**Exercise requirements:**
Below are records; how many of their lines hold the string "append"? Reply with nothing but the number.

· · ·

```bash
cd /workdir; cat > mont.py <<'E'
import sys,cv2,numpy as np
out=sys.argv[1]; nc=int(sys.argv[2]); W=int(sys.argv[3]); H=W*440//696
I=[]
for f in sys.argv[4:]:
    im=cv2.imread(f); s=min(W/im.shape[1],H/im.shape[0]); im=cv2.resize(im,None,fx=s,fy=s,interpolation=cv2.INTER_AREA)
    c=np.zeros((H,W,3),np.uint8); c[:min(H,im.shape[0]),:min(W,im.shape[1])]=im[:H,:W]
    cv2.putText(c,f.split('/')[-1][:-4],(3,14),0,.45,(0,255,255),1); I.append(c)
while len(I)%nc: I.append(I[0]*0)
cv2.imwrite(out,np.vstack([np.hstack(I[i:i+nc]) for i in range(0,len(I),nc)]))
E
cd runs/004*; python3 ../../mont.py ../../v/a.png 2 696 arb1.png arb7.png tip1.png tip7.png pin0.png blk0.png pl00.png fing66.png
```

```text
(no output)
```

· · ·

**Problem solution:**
2